Do you think these moves reflect broader political shifts happening right now?
This administration — and many Republicans in Congress — are trying to diminish EPA’s ability to function while convincing Americans they won’t be harmed by these rollbacks.
I don’t think people fully see the damage yet. But over time, I believe they will, and that’s the sad part. We’re watching air pollution protections and water quality safeguards be dismantled. A year from now, we may no longer be able to take clean air for granted or rely on the same clean water standards we’ve long depended on.
Those protections helped lay the foundation for much of the EPA's work. My concern is that the foundation is being weakened in ways that won’t stand the test of time and will eventually have to be rebuilt. And rebuilding that scientific capacity and institutional expertise could take years, which is why I worry about how long it may take for the EPA to truly get back on its feet and fulfill its mission.
Is there anything that gives you hope right now?

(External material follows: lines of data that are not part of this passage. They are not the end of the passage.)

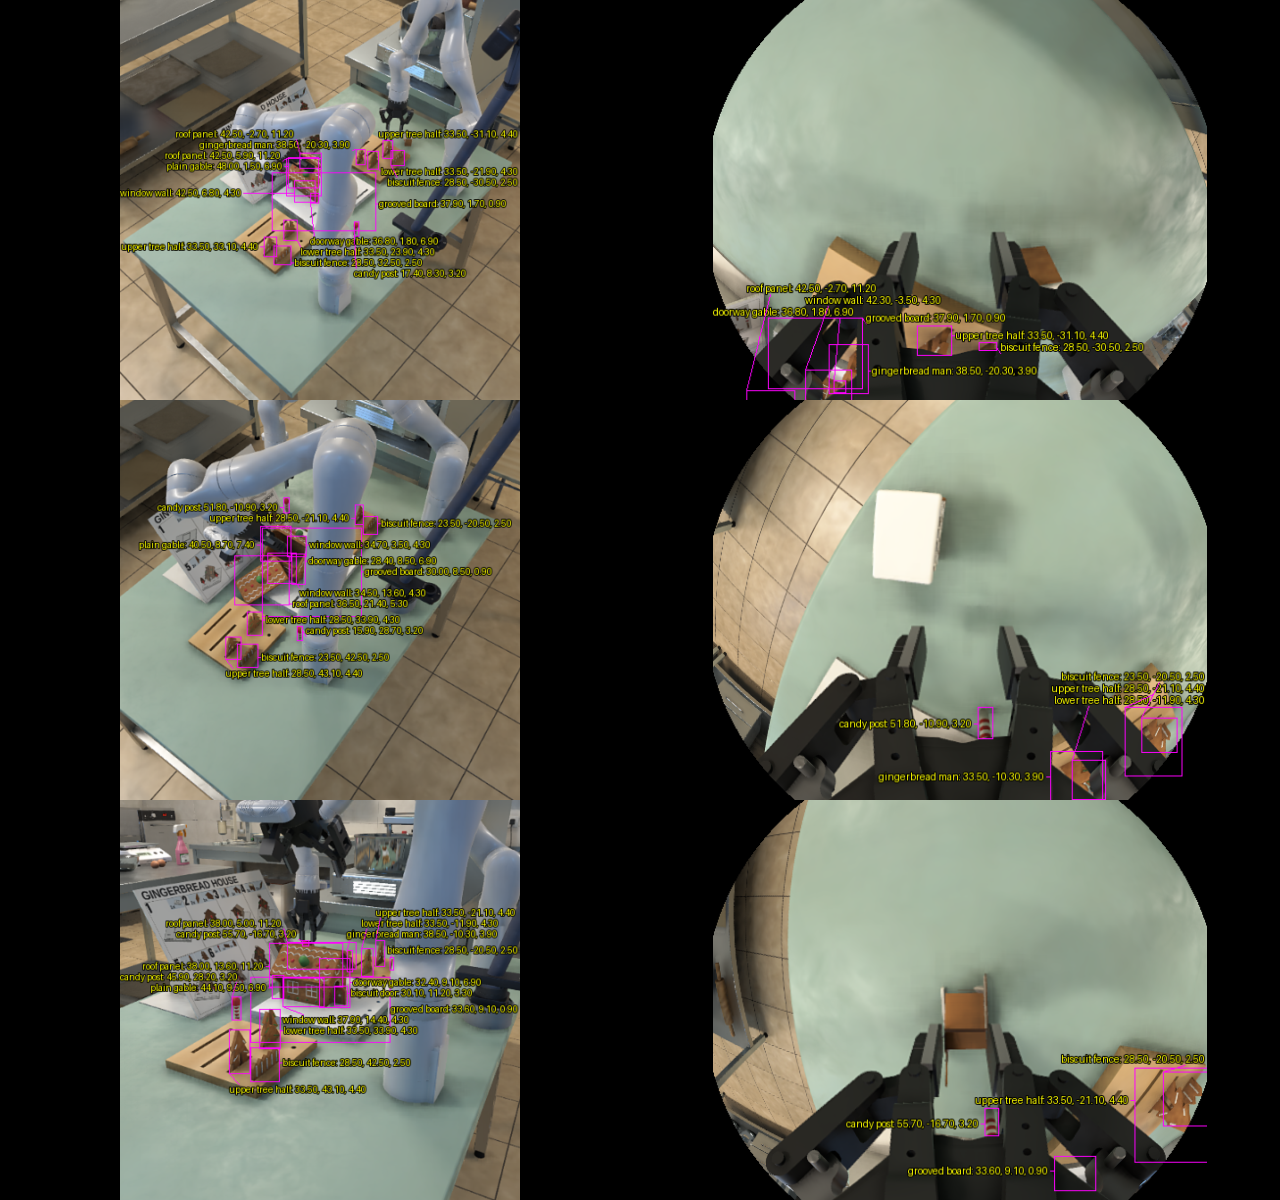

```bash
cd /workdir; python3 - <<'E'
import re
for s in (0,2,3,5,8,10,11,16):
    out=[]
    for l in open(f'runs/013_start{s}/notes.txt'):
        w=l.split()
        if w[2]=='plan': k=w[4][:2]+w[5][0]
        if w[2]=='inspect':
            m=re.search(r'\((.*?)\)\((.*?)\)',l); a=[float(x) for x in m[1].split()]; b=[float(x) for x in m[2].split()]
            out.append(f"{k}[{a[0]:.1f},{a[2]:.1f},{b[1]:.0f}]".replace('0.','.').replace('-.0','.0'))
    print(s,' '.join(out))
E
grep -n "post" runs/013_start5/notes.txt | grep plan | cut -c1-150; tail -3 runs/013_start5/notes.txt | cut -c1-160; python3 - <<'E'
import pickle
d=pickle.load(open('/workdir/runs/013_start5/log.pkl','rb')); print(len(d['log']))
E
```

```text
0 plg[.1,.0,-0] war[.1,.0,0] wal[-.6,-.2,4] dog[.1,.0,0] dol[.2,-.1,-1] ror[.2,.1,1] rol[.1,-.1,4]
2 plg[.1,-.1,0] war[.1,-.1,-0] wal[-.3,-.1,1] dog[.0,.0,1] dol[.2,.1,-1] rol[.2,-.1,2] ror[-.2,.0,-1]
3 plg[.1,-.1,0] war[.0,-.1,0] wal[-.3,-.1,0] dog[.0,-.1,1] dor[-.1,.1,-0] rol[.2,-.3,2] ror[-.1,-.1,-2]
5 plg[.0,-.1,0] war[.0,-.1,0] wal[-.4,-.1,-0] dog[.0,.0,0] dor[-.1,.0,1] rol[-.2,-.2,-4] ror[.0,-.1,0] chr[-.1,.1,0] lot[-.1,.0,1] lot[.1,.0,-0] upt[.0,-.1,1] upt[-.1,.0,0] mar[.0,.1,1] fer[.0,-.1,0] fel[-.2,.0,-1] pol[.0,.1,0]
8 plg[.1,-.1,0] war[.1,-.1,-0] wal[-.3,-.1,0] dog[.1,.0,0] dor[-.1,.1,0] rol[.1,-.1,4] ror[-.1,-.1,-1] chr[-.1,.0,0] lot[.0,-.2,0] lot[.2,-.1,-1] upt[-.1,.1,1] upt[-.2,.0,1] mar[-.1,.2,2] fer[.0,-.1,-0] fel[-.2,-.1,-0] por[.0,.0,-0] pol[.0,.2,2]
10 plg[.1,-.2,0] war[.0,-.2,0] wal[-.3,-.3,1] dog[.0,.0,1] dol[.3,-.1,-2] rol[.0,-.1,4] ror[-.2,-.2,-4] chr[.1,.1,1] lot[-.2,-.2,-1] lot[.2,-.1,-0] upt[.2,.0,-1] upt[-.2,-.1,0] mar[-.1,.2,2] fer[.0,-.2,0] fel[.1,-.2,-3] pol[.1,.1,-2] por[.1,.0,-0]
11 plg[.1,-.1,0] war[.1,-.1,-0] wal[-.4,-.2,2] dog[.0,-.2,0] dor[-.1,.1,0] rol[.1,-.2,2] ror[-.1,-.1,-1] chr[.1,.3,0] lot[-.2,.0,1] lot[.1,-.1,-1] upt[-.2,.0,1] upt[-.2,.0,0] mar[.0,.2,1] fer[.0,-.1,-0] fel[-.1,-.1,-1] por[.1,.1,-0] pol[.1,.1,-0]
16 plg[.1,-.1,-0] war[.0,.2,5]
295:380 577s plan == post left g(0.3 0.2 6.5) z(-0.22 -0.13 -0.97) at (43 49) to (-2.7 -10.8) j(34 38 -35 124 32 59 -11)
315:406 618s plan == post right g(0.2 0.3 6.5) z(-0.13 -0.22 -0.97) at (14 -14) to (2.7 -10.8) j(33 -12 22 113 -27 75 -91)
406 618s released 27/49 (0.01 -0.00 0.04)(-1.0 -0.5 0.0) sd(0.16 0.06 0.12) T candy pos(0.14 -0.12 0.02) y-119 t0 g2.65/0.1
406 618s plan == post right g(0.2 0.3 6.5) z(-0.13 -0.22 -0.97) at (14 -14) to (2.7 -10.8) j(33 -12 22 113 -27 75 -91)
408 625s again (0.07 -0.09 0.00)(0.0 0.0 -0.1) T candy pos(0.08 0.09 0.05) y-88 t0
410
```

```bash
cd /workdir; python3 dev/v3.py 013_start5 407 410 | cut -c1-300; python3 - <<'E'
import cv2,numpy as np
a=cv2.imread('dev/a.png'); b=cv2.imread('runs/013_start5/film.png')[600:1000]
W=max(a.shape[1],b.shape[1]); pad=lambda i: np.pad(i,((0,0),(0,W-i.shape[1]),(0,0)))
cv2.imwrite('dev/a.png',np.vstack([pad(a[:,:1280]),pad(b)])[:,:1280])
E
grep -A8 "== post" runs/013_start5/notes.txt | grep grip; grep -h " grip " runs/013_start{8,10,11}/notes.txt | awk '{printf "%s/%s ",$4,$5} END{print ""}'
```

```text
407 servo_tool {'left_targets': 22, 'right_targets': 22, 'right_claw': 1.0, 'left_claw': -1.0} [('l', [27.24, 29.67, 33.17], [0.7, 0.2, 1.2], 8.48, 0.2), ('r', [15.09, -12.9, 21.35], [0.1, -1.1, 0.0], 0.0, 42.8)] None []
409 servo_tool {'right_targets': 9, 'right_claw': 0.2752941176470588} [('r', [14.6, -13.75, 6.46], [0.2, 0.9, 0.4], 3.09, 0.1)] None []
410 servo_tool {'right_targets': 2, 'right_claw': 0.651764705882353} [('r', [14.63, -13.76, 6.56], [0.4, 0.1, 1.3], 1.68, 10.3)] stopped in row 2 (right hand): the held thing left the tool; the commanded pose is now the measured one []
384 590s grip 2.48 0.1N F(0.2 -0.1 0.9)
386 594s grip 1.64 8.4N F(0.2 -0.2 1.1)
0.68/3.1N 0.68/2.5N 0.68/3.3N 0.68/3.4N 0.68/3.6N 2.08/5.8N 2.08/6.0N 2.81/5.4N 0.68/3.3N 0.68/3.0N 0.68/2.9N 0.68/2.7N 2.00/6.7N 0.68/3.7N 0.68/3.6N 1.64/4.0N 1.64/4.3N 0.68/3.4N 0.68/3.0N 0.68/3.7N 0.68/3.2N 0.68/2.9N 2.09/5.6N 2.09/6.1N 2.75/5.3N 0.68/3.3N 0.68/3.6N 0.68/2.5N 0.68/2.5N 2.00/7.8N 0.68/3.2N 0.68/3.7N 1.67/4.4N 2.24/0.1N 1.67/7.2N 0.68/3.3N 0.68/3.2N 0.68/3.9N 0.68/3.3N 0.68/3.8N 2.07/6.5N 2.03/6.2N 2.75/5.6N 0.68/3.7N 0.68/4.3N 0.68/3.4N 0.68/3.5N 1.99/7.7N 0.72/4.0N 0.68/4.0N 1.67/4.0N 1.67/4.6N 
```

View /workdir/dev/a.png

What excites me is the work happening through America Is All In, where I serve as chair. The whole mission is to ensure the voices of states, cities, corporations, and nonprofits are heard — and to focus not on the negativity, but on the incredible opportunities clean energy is already creating across the United States.
People sometimes lose sight of how much progress is being made, but communities across the country are already generating electricity from clean energy. Wind power generated in New Mexico, for example, is supplying energy to consumers in California and Arizona — enough to power roughly 3 million people through just one wind energy system.
And we’re only seeing more momentum: Offshore wind continues to move forward despite legal and political challenges. We’re seeing 100 wind turbines off the coast of North Carolina, with more on the way. There’s a growing recognition — both internationally and here in the United States — that fossil fuels are not the future.
What’s driving that shift isn’t just that clean energy is cleaner — it’s cheaper. Fossil fuels are no longer the low-cost option; clean energy increasingly is. Even some coal plants are struggling to stay afloat because they simply can’t compete economically.
We’ve talked about a lot of difficult things. But the bigger picture is that the clean energy transition is already happening — home by home, community by community — and it’s moving quickly.
And it’s not just wind and solar. Heat pumps are taking off. Solar technology is becoming more accessible than ever — you can now put panels on the porch of a condo building, plug them in, and generate power for that unit. It’s remarkable, and it still feels like just the beginning.
I really believe we’re capable of doing extraordinary things. The innovation this country has always prided itself on will help show us the path forward.
This interview has been edited and condensed for length and clarity.